The following is Part III in an ongoing series documenting my Uncle Irving’s account of his personal and family history during and after the Holocaust. Prior entries include Only the First Four Hurt and Only the First Four Hurt: Part II. . . slf

“We were among the first transports.  About a hundred of us were forced into a train car with two sliding doors.  Space was so tight we could only stand and there was no toilet for us.  The Germans put a bucket in the train to be used by everyone.  So if you had to go, it was in front of everyone in this bucket.

“We traveled like that for two or three days – I’m not really sure how long.  It was April so it wasn’t really hot but on a sunny day on the train it could be.  We passed through towns where we’d stop to wait for other trains to pass.  I remember people watching us – town people – and everybody on the train was screaming for water.  We were so thirsty.  There was no food or water.
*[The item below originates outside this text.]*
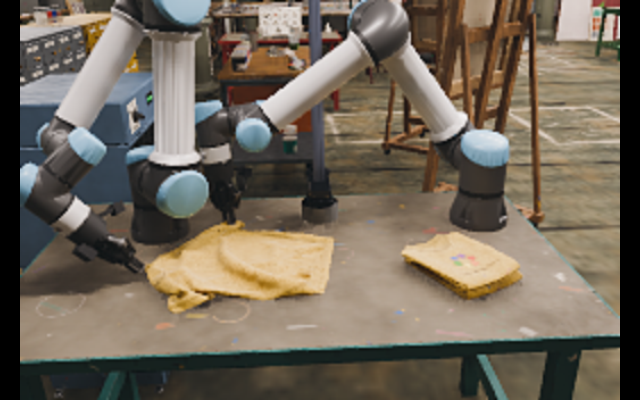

“We got to the final destination which was Auschwitz but at the time I didn’t know what it was or where I was.  Germans were there with whips and dogs and they were yelling and screaming for us to ‘Rush! Rush! Rush!’ to get off the train and go stand in line.

“I was with my two youngest brothers and my mother and father – there were only three of us kids at home at the time.  My four older siblings had moved to Budapest to stay with family and get an education.  I remember my father was holding my youngest brother Deszo’s hand and my mother was holding my other brother Gyorge’s arm.  He was about three or four years old.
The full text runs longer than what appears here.